Now I have a form of WSL (LSW heh). There is a reason why everyone on windows uses WSL these days, same concept applies for LSW, but for games.
> Because I would have to reboot into windows including any active applications I have?
In a gaming-only setup, Windows requires virtually no maintenance. Plus gaming itself is a monotasking activity.
I actually find it positive having to reboot, so I start with a gaming session, and I only play, and when I'm done I'm done. I get the appeal of everything-in-Linux (it was my setup) but it's also a hassle.
> In a gaming-only setup, Windows requires virtually no maintenance.

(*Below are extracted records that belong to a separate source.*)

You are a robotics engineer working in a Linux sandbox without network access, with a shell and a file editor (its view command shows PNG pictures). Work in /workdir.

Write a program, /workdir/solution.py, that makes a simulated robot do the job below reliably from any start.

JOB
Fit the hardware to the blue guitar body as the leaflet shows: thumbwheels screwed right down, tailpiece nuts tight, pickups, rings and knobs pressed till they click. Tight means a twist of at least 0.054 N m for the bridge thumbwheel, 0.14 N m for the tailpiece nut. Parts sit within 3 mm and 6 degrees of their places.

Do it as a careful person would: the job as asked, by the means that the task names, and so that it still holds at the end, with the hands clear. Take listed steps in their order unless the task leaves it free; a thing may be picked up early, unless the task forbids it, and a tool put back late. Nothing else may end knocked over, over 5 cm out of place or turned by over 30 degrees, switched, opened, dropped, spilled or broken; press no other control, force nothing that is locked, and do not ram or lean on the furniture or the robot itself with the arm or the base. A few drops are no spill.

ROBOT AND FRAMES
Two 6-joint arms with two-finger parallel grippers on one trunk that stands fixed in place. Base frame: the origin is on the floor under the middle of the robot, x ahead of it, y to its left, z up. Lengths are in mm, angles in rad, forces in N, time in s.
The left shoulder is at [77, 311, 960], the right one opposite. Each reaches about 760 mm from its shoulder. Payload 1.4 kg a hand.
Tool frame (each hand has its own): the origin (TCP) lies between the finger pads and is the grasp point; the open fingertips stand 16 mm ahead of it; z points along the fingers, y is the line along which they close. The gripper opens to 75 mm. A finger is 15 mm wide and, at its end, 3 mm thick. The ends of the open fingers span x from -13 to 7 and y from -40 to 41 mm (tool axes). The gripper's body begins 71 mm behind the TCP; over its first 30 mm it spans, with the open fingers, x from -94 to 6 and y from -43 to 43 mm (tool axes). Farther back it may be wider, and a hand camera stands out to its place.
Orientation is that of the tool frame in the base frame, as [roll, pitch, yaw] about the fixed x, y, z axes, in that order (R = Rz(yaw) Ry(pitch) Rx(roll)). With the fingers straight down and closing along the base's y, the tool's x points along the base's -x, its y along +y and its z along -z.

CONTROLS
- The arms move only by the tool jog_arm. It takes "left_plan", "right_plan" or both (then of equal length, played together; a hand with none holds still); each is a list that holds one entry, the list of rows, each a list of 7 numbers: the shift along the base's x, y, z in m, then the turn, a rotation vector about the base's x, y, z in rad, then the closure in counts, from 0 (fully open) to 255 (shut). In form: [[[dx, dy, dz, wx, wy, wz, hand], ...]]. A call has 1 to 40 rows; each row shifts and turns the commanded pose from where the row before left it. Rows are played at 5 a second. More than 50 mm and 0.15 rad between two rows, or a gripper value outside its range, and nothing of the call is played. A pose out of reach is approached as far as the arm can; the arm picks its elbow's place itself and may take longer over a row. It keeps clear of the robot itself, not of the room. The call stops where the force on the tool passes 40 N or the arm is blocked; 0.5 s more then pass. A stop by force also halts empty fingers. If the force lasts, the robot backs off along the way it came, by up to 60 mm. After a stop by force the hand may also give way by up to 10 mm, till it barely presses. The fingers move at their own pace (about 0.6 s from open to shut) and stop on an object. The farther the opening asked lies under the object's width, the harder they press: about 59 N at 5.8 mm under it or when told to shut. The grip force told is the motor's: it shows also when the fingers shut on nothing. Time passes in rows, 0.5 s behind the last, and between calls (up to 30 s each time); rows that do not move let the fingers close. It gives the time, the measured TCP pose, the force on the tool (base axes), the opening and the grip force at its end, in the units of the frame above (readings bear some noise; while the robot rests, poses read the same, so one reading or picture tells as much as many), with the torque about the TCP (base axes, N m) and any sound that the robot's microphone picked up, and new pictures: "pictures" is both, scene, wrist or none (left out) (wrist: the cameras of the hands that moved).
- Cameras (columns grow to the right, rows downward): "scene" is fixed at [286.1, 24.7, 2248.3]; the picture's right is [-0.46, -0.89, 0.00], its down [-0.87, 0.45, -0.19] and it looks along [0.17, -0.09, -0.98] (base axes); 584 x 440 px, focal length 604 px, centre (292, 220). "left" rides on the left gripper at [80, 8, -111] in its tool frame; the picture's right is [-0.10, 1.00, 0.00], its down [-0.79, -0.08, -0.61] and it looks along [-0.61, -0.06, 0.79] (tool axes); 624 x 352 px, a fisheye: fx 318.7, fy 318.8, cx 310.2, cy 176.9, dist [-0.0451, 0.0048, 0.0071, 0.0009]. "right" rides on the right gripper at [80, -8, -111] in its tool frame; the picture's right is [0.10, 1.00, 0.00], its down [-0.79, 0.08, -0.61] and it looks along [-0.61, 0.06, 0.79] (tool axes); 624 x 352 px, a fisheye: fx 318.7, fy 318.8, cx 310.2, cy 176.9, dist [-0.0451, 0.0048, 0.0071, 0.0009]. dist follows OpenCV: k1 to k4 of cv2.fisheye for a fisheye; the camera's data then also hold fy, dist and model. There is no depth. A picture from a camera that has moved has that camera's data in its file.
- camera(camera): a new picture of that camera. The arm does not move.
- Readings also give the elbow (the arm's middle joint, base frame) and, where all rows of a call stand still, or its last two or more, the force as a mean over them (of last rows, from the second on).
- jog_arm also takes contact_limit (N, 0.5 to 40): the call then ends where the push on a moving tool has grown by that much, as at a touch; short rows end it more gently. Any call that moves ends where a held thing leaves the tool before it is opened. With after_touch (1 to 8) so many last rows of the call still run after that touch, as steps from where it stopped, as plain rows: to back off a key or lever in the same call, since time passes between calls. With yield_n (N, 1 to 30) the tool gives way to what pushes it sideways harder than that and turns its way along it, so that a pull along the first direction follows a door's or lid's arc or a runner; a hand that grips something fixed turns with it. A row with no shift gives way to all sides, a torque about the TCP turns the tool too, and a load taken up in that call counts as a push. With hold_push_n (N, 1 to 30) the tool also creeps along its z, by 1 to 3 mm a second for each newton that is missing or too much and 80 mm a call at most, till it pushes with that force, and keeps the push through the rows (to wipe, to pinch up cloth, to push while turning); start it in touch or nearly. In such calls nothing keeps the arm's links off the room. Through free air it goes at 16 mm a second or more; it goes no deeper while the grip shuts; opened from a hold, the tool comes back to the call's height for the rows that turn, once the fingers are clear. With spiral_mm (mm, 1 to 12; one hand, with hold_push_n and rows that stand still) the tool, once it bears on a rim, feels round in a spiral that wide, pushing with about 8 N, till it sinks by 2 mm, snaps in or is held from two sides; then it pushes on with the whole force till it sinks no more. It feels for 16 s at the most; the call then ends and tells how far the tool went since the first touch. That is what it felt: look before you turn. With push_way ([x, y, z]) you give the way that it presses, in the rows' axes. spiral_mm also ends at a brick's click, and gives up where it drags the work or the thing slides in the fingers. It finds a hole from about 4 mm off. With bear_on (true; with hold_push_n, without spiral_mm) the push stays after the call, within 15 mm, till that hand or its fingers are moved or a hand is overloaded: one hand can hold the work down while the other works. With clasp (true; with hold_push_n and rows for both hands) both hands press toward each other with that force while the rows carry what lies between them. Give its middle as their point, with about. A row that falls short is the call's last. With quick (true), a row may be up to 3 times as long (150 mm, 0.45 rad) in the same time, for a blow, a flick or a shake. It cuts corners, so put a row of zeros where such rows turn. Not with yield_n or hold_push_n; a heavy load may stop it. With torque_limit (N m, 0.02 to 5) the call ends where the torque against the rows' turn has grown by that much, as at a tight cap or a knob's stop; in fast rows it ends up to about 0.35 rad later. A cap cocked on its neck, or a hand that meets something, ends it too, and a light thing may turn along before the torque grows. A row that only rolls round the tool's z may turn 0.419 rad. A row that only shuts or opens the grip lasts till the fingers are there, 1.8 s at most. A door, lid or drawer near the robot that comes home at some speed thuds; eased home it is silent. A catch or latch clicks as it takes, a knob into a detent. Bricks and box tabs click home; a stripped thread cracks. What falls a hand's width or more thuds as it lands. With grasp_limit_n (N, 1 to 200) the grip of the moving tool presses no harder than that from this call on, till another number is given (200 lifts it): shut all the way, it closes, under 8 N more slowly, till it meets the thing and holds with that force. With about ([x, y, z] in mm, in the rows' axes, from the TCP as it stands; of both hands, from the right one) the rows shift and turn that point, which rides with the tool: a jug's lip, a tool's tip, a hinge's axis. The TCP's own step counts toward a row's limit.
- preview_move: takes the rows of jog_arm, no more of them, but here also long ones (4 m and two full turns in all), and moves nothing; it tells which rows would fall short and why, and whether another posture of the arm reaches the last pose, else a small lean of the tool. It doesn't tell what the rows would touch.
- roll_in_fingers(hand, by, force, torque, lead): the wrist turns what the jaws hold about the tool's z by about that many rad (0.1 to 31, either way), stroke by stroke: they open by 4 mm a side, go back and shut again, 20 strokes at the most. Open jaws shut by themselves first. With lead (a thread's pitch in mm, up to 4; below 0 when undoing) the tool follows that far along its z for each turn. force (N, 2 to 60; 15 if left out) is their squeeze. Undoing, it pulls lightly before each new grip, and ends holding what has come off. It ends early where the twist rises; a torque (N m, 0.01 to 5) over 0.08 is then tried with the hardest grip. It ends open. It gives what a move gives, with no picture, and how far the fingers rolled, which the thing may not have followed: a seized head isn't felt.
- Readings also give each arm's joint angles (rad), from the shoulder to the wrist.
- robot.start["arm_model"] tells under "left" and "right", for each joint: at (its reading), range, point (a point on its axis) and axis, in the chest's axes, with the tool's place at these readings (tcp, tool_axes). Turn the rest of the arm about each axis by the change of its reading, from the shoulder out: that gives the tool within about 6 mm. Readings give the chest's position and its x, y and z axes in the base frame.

This is not remotely true anymore with Windows updates automatically restarting computers, windows updates pushing breaking changes especially in regards to GPU drivers, and more anticheats requiring secure boot.
It’s just the kernel and virtualization stack that are custom. Dual booting is annoying as you lose access to your entire desktop environment. Want to tab out of your game and check your email client? Well you can’t unless you maintain another email on the Windows partition that you only want to use for running a game anyway. If you spend any significant amount of time gaming you just end up getting dragged away from Linux where you want to be. I was dual booting for a while and it was fine for a focused Skyrim session here and there but when I started playing an mmo that I was in and out of constantly it was very inconvenient to not have access to my Linux desktop environment while I was idling in the city for hours.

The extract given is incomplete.